Making social impact in Hydrogen Valleys measurable

The European Commission (EC) is pushing hard to build a hydrogen economy as part of Europe’s decarbonization efforts. One of the main ways this ambition becomes real is through so-called Hydrogen Valleys. These large-scale projects that bring together hydrogen production, distribution and use across multiple sectors. Hydrogen Valley projects go beyond pilots. They also cover several steps in the value chain: production, storage, offtake and transport. The scope of Hydrogen Valley projects is geographically defined and can range from local and regional to international. As these ecosystems scale, questions about their impact on people become just as important as questions about their impact on emissions.

About

The Clean Hydrogen Joint Undertaking, a public–private partnership, has been a key accelerator supporting Hydrogen Valleys across the EU. So far, they have supported 21 Hydrogen Valleys across 19 European countries, with the aim to double that number in Europe by 2025. To help ensure that hydrogen policies and projects are grounded in robust and comparable evidence, the EC’s Joint Research Centre (JRC) supports the development of science-based methods for environmental and social impact measurement.

Challenge

The JRC wanted to better understand how to measure the social impacts of Hydrogen Valleys. Not only the positive effects, like jobs and skills, but also potential negative impacts across the value chain. This includes impacts on workers, local communities, upstream suppliers and end users.

A key issue they considered is practicality. Frameworks already exist that provide strong scientific grounding and help identify what topics matter, but they are often high-level. These frameworks do not always tell a practitioner what to measure, where to get the data, or how to interpret results in a way that is comparable across projects. In the context of Hydrogen Valleys, that becomes even harder because data needs to be gathered from many different organisations and partners.

The goals of the challenge were clear:

  • Developing voluntary recommendations that make social impact assessment more consistent and harmonized across Hydrogen Valleys and users.
  • Building on methods that are transparent, science-based and open-source.
  • Adding to environmental metrics to support a more holistic view of sustainability.
  • And making sure the result reflects real-world needs by consulting Hydrogen Valley representatives and experts.

Solution

In 2025, PRé in collaboration with the JRC developed practical recommendations to assess social impacts in Hydrogen Valleys. The project started with scoping and mapping the most material topics to measure. This included reviewing existing frameworks such as the EU study on circular approaches for a sustainable and affordable clean energy transition, a JRC conceptual framework on social risks and impacts in hydrogen value chains, and the Social Value Initiative handbook. The next step was mapping topics to stakeholder groups: workers, local communities, society, upstream value chain actors and end users.

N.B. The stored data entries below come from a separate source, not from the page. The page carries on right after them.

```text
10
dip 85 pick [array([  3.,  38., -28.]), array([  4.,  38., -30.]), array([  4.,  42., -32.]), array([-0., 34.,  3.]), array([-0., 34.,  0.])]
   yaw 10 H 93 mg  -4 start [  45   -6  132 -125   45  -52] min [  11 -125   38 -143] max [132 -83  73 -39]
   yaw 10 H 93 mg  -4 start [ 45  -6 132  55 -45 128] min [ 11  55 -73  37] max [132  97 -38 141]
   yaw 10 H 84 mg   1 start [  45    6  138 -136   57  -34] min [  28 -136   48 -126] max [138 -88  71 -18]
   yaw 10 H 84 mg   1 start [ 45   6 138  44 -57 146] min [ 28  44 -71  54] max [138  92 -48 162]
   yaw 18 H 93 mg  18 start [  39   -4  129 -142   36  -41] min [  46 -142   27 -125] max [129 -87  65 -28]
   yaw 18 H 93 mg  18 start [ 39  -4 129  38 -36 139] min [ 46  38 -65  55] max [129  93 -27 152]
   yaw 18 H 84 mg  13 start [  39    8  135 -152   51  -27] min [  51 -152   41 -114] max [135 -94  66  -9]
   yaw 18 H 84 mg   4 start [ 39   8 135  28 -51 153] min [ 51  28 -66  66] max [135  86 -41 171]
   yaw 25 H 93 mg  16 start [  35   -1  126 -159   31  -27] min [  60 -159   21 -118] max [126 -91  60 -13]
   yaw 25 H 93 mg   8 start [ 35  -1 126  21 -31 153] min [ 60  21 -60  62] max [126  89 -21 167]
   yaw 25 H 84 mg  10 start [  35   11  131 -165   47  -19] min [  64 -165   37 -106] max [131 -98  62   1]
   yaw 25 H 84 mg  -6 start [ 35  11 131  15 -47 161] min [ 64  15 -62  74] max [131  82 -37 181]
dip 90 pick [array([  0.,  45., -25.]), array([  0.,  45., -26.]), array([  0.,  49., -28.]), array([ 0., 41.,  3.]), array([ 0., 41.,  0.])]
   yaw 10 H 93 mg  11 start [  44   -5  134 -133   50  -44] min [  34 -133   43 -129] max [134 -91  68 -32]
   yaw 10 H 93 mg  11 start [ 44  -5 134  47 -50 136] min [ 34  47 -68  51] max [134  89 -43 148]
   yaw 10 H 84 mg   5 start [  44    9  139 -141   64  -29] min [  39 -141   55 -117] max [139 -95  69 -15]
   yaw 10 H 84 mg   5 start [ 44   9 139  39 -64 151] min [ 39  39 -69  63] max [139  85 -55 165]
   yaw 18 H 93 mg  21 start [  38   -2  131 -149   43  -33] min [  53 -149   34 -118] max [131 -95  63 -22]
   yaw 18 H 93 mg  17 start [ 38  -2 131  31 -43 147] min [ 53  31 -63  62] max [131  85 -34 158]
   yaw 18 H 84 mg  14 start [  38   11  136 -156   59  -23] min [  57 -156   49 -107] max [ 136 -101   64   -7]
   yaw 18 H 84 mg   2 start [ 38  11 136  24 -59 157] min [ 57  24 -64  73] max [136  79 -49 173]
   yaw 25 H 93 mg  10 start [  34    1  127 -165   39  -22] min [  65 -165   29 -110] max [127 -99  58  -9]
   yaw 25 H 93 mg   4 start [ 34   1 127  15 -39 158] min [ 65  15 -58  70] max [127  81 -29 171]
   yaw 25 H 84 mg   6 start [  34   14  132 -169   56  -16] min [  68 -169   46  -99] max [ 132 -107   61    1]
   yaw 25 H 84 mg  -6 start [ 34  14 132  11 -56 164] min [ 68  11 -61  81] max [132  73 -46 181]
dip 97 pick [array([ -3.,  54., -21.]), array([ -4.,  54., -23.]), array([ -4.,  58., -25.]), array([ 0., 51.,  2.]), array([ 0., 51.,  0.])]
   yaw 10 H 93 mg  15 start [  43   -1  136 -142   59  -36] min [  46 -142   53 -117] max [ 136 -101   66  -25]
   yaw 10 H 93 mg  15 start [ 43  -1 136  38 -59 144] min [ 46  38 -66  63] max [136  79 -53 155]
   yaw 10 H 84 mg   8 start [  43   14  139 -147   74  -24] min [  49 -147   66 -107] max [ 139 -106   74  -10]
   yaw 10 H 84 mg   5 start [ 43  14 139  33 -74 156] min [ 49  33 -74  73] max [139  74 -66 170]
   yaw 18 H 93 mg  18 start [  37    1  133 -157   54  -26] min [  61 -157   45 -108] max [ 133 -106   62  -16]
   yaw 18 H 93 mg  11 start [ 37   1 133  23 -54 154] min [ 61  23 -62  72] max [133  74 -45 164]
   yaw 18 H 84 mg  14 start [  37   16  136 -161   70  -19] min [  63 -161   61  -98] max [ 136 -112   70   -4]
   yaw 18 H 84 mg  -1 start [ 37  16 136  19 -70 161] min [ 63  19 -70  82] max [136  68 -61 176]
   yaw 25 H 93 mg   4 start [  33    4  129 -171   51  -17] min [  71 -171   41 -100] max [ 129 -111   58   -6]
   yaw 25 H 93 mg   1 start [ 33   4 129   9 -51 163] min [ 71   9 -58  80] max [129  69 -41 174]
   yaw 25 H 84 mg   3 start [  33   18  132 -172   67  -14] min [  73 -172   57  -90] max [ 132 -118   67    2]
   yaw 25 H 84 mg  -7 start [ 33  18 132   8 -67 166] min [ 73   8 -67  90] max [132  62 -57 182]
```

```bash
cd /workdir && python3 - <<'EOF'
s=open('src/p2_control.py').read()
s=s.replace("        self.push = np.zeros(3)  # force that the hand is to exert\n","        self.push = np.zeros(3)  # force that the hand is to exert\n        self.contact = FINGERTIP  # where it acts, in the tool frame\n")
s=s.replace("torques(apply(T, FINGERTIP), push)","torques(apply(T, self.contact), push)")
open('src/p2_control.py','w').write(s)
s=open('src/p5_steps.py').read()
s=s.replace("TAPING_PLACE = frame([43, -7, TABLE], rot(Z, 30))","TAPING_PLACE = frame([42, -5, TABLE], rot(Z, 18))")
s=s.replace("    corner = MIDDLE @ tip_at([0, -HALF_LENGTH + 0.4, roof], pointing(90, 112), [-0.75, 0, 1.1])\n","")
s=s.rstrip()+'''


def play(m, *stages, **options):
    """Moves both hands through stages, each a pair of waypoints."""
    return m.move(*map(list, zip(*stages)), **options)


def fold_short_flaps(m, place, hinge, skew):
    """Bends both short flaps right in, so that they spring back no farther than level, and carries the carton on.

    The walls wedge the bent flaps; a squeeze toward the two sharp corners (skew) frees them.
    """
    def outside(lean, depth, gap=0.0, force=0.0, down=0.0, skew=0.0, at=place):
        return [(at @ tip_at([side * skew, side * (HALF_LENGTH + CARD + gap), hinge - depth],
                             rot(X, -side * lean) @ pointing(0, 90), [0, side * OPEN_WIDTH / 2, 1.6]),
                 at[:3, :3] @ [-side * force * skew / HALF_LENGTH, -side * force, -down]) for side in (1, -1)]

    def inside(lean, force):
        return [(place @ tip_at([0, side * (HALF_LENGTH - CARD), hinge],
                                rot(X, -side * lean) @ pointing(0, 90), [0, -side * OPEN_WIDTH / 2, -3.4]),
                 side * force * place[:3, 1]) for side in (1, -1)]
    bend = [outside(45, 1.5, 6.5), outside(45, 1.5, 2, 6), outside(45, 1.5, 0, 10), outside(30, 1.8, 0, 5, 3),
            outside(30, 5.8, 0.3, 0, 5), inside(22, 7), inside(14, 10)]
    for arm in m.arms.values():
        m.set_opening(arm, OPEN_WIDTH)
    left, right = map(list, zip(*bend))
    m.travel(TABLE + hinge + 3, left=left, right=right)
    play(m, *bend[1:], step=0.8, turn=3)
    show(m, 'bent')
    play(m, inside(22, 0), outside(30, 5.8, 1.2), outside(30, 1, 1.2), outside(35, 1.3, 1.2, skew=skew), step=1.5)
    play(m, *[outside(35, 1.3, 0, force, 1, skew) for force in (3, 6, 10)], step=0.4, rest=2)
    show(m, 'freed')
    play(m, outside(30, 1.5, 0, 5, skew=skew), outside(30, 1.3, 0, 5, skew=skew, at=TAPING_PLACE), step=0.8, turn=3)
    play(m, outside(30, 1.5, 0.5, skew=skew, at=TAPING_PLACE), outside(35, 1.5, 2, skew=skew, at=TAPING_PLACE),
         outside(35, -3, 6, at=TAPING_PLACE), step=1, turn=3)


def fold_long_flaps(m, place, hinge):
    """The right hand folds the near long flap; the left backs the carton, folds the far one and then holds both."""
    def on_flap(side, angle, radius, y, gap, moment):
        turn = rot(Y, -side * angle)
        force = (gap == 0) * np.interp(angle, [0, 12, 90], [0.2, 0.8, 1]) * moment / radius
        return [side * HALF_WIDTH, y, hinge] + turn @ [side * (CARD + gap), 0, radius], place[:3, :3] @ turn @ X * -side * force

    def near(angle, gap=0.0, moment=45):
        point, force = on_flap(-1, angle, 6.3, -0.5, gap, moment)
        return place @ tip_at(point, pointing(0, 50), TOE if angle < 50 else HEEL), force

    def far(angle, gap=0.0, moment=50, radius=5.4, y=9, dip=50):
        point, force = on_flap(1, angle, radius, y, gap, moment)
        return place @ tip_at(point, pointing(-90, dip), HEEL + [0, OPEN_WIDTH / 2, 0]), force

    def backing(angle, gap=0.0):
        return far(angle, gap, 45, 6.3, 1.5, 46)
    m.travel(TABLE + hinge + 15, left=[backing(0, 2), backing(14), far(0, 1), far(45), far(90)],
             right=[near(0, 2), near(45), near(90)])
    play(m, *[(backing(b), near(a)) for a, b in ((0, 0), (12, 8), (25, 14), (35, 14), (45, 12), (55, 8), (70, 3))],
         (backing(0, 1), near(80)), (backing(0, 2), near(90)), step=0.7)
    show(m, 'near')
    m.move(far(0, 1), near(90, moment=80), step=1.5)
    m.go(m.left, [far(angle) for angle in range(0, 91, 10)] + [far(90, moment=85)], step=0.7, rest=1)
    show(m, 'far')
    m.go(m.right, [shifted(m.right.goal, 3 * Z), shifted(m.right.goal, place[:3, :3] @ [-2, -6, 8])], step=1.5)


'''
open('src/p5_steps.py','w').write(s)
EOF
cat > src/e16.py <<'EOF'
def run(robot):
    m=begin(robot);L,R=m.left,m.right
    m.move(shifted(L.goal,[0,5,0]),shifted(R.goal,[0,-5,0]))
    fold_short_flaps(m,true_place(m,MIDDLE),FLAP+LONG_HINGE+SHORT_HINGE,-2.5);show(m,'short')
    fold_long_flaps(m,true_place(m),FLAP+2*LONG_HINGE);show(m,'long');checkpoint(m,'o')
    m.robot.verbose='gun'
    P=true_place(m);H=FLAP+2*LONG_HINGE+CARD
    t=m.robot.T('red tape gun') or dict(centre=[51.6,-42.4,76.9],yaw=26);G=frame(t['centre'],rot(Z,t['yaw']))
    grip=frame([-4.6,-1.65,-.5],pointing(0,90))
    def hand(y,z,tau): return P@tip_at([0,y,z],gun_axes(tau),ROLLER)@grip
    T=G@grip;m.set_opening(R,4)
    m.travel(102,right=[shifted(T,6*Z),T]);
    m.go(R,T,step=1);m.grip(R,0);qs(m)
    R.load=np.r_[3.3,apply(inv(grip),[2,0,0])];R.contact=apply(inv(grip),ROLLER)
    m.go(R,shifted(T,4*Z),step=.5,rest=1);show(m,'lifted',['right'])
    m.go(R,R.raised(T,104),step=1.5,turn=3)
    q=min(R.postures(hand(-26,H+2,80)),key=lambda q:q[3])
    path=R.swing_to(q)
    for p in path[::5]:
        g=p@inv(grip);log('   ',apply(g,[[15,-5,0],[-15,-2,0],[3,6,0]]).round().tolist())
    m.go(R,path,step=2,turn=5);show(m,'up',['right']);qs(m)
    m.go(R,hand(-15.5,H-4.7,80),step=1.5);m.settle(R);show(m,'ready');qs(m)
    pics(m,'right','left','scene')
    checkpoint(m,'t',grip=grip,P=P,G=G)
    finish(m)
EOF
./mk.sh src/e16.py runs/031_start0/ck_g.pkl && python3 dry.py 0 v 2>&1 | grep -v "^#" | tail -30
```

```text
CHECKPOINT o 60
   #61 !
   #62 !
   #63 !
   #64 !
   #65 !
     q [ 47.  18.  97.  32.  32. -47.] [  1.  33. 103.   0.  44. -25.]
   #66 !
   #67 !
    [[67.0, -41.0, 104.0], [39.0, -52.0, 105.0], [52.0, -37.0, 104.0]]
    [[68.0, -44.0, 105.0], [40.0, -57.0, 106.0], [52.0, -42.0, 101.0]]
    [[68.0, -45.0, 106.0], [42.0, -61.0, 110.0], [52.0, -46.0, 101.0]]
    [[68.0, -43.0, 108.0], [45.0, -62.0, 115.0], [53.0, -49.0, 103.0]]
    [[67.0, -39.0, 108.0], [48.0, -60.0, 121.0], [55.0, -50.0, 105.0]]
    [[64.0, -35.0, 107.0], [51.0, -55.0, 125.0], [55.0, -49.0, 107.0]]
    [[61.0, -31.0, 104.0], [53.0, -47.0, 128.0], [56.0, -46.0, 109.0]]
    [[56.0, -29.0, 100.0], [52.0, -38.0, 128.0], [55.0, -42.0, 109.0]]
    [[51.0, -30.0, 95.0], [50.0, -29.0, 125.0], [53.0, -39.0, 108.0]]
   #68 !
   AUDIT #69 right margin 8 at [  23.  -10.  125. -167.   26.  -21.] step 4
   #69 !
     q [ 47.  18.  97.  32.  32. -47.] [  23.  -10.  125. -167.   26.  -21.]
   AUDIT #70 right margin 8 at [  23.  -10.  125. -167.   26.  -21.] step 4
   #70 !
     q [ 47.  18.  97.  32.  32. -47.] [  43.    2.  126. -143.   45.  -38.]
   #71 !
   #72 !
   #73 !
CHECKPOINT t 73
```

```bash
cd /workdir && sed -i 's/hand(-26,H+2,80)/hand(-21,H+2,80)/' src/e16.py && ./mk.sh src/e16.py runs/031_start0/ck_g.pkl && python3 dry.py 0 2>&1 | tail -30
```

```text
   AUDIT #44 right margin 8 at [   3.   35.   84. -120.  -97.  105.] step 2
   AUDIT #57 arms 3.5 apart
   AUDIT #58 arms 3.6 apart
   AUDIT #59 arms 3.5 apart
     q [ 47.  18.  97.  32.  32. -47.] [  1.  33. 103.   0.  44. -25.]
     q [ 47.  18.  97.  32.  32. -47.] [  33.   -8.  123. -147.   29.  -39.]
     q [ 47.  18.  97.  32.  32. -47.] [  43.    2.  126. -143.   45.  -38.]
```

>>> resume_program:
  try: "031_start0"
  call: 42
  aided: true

We then translated these foundations into day-to-day use by developing clear definitions, setting out practical, commonly used indicators and adding interpretation guidance – beyond quantitative results, social impacts need context through qualitative insights.

We landed on several core indicators, including:

  • worker health and safety
  • skills development
  • local employment
  • public acceptance for communities
  • energy resilience and security for society
  • responsible material sourcing for upstream actors
  • and affordable access to energy
  • supply chain criticality for end users

The draft recommendations were tested through interviews and a stakeholder workshop with Hydrogen Valley experts.

A case study was also done on secondary data, to assess the topic of material sourcing. The case study which looked at flagging higher-risk signals for key materials used in hydrogen infrastructure and for certain sourcing locations. This can help teams prioritize due diligence and supplier engagement early, before risks become real impacts. All resulting insights were incorporated into the final version of the recommendations, which serve as a basis for further testing and development by Hydrogen Valleys.

Benefits

For the JRC, the key benefit is a practical set of recommendations that makes social impact assessment easier to apply in Hydrogen Valleys. These recommendations translate high-level frameworks into clear indicators and interpretation prompts, so results are more consistent and easier to use in decision making.

For Hydrogen Valley stakeholders, the benefit of the recommendations is a shared way to track what matters to people and society. This is important information to have, alongside environmental performance data. Social metrics can support alignment across partners, clearer communication of societal value, and earlier visibility of risks that can affect delivery – such as worker safety, public acceptance, and upstream supply chain issues. Over time, this approach will make it easier to compare progress across projects and build trust with the stakeholders that Hydrogen Valleys depend on.

Working with PRé was a very pleasant experience. We were impressed with the team’s project management skills and ability to quickly apply their expertise to a new topic. We were also pleased with PRé’s stakeholder engagement, both in sourcing inputs that strengthen the final conclusions and in sharing their know-how with interested stakeholders. The work done by PRé constitutes a strong foundation for the social impact analysis of hydrogen valleys.